Following her doctorate, Eckerson obtained the post of assistant plant physiologist at the University of Chicago until 1915 when she became an instructor of plant microchemistry. During this time, she was also working as a microchemist with Washington State College. She continued her work as a microchemist with the U.S. Department of Agriculture's Bureau of Plant Industry in 1919 and furthermore in partnership with the University of Wisconsin in 1921 until 1923. Eckerson also taught and did research at the University of Wisconsin, before taking a job as plant microchemist at the Boyce Thompson Institute for Plant Research in Yonkers, New York, in 1924; a position in which she remained for the rest of her career, eventually becoming chair of the institute's Department of Microchemistry. Eckerson also served as vice-chair (1934) and chair (1935) of the physiological section of the Botanical Society of America; a rare position for a woman at that time. She was awarded Graduate Women In Science (GWIS) Honorary Membership Award for Research in 1941 and the GWIS Certificate for Outstanding Service to Science in 1951

Due to often moving around the country with her work, Eckerson never married. She retired from active work in 1940, and died on July 19, 1954, in Pleasant Valley, Connecticut following a week's illness.

==Research==
Eckerson's work on plant chemistry began with her Ph.D. on the topic of how seed embryos change during germination. This work was conducted using different species of Crataegus, more commonly known as hawthorn. She stained sections of living tissue for a variety of biomolecules and found an increase in enzyme activity and acidity during the after-ripening period.
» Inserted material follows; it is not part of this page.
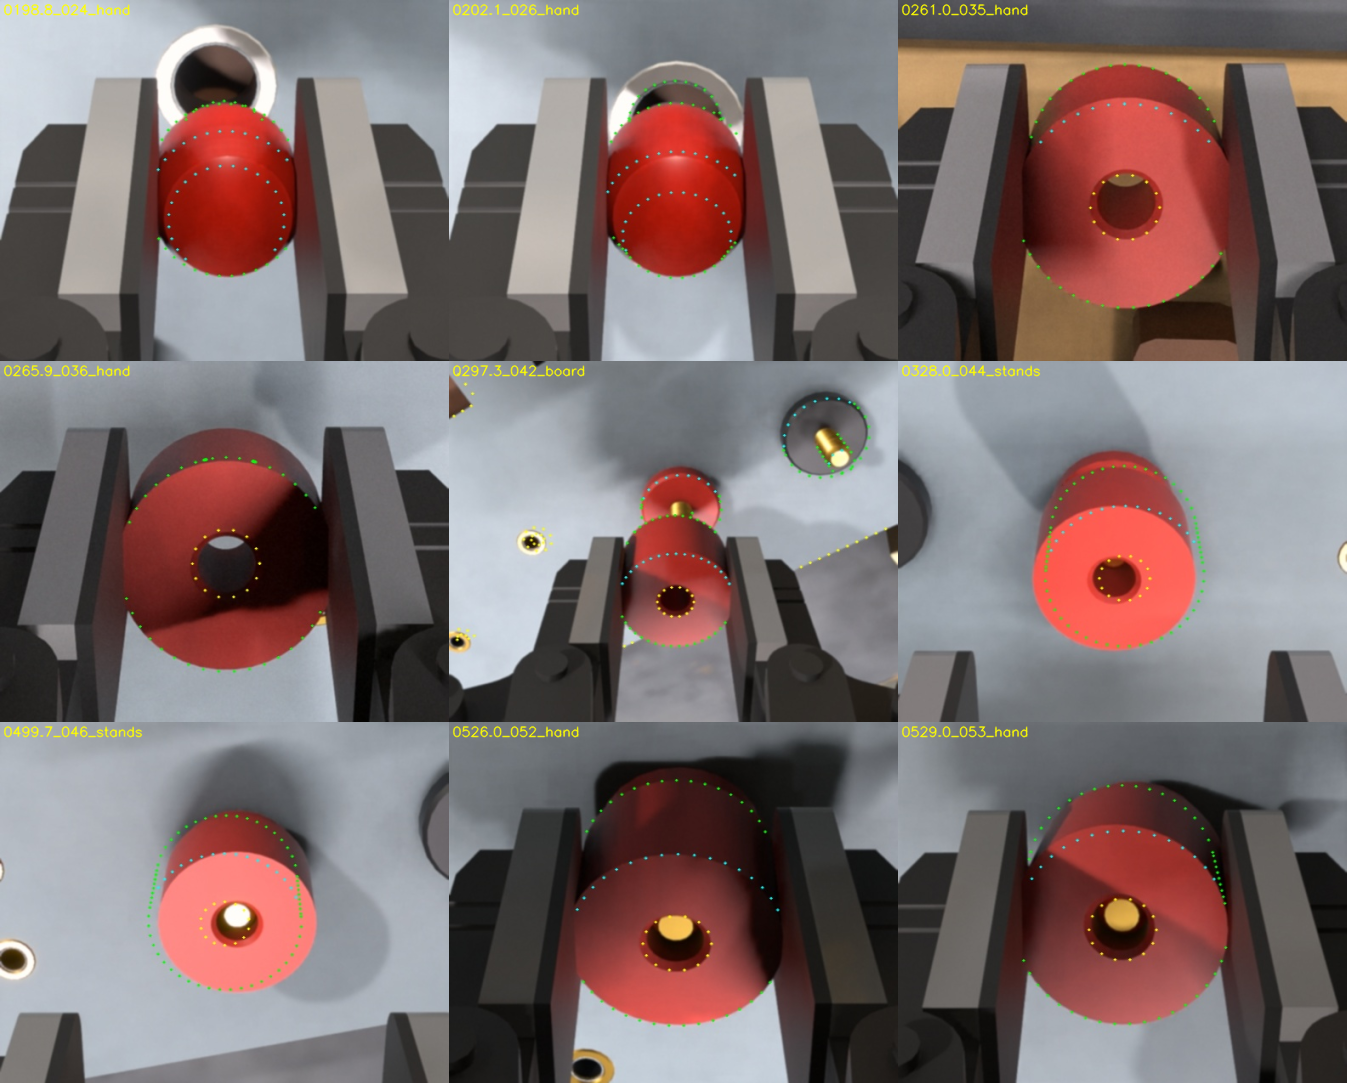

At Washington State College, her work in development continued, where she worked on the progressive development of wheat plants. She tracked the chemical and morphological changes of wheat through its lifetime, similar to her graduate work, noting the chemical changes that take place during the ripening of grain.

During her short tenure at the University of Wisconsin, she continued working on wheat plants. This time included a unique discovery of intracellular bodies associated with rosette disease in wheat. In this study, the group looked for the causal agent of rosette disease and additional leaf mottling in wheat. Unlike other mosaic diseases, leaf mottling of wheat continued over several years. The soil was found to be heavily infected with the fungus, Helminthosporium sativum, which caused mottling on up to 98% of the wheat in the plot. When the soil was disinfected with formaldehyde or steam, mottling was no longer present, suggesting that the fungus had caused the mottling. As a microchemist, Eckerson conducted microscopic studies of plant tissues affected by the rosette disease and documented intracellular bodies in these tissues, which are not found in healthy wheat plants.

Her early work at the Boyce Thompson Institute was a continuation of the study of mottling leaves of mosaic plants, however, this experiment was in a new model organism, tomato. Later, in 1931, her work shifted back towards microchemical assays. She published a study examining the influence of phosphorus deficiency on metabolism in tomatoes, the distribution of reductase in apple trees, and the conditions that affect nitrate reduction in plants.

Later in her tenure at the Boyce Thompson Institute, she conducted experiments on how plants synthesize proteins found in the soil, and later on the processes by which cotton and other plants produce cellulose particles before later retiring in 1940.